After incubation, we vortexed the plates for another minute, then added 125 µl sterile tryptic soy broth (Sigma-Aldrich NO. T8907;15 g broth per 500 ml Nanopure water) to each well. After an additional minute of gentle vortexing, we read the absorbance of the plates at 300 nm (BioRad xMarkTM Microplate Absorbance Spectrophotometer). We incubated the plates at 37 °C for 12 hr, then vortexed for 1 min and read again. We compared sample absorbance before and after the 12 hr of bacterial growth to the positive controls (0 % bacterial killing). We calculated percent bacteria killed as one minus the mean absorbance for each sample, which we ran in duplicate, divided by the mean absorbance for the positive control (triplicate wells containing only media and bacteria), multiplied by 100.
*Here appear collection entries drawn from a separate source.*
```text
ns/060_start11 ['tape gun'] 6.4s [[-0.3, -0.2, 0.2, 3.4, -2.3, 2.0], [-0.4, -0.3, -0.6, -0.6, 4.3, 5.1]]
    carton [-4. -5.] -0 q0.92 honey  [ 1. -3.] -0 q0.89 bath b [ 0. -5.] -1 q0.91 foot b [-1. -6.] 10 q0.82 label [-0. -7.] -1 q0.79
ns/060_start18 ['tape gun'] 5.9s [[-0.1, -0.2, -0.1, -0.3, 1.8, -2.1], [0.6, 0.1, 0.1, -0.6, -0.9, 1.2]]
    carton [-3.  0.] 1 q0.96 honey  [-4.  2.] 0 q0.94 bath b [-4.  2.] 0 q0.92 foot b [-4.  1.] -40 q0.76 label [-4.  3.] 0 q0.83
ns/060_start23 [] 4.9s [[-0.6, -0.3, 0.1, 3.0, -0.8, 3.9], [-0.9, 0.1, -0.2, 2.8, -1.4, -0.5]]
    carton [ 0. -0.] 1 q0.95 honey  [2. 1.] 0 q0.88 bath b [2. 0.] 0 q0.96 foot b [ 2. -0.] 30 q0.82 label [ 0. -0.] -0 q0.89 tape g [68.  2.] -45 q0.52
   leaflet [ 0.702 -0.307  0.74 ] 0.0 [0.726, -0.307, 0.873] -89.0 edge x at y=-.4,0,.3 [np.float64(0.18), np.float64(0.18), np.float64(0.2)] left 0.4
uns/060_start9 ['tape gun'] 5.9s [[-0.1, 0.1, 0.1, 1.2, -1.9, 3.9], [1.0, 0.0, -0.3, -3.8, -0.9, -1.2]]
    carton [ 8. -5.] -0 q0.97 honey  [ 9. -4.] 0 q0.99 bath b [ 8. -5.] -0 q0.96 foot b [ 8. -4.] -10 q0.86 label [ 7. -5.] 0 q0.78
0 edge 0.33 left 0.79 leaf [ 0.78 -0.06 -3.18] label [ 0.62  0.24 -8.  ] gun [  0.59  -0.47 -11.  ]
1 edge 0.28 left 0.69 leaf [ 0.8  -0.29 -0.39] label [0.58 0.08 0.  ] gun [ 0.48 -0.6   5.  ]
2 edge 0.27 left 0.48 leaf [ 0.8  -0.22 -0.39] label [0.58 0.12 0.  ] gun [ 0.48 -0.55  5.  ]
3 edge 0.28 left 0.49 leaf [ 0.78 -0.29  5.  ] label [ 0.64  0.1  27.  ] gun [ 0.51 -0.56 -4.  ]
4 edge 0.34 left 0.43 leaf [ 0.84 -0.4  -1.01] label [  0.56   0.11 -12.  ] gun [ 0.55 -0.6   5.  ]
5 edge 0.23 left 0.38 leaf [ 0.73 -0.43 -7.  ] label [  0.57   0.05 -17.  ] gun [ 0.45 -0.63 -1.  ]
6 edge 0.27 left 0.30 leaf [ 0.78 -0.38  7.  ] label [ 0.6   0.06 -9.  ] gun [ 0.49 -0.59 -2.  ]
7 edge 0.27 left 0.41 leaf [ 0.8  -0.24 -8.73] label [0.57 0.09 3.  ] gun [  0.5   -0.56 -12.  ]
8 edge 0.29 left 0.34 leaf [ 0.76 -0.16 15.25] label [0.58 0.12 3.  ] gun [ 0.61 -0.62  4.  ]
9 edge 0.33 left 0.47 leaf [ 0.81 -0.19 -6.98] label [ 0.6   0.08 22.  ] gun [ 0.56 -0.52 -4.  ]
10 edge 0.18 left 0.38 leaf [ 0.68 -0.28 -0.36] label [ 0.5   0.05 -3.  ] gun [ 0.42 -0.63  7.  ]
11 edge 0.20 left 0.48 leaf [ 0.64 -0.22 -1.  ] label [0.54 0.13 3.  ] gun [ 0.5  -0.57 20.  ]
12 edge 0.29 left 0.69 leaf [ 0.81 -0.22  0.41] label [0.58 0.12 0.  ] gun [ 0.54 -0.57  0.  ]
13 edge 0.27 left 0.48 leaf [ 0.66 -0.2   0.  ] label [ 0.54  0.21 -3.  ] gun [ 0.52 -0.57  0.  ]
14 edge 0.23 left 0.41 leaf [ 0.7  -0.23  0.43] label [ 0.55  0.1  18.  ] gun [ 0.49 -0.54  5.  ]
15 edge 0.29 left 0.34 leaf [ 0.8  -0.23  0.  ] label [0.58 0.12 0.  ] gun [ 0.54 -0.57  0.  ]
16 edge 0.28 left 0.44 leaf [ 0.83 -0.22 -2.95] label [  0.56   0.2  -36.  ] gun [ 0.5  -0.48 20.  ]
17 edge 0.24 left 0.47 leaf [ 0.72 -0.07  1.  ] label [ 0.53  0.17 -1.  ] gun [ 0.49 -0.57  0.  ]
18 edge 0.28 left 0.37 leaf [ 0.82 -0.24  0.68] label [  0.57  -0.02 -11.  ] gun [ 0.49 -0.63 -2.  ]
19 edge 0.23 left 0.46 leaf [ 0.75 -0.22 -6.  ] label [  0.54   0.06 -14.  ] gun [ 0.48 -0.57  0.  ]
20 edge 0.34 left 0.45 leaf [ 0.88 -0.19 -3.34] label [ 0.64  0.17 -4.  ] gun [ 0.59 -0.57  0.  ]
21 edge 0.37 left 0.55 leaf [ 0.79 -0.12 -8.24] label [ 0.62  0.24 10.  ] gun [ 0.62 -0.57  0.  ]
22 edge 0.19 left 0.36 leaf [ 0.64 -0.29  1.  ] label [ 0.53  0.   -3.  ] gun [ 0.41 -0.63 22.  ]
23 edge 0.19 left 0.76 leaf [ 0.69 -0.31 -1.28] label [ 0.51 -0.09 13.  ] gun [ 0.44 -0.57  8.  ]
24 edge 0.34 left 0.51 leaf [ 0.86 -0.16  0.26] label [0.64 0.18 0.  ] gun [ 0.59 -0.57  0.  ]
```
Sample Processing: Blood Cell Profiles

We created and analyzed duplicate blood smears from each initial sample. After inverting each blood sample several times to remix any settled cells, we smeared one drop of blood on a slide and stored them in a desiccator until they were preserved with methanol and re-stored for up to 6 mo. We then stained with Giemsa-Wright stain for 60 min at the optimal dilution for each species to maximize visualization (1:15 dilution for helodermatids; 1:18 dilution for other species), then rinsed slides in two nanopure water baths for 5 min each. We counted lymphocytes, heterophils, monocytes, and basophils under a light microscope (BX60, Olympus Optical Co., Tokyo, Japan) at 400X magnification, counting the number of each blood cell type (according to Cooper-Bailey et al., 2011) along a mapped grid until the first 100 white blood cells were counted on a slide. Eosinophils and azurophils were not found in most samples so were not counted.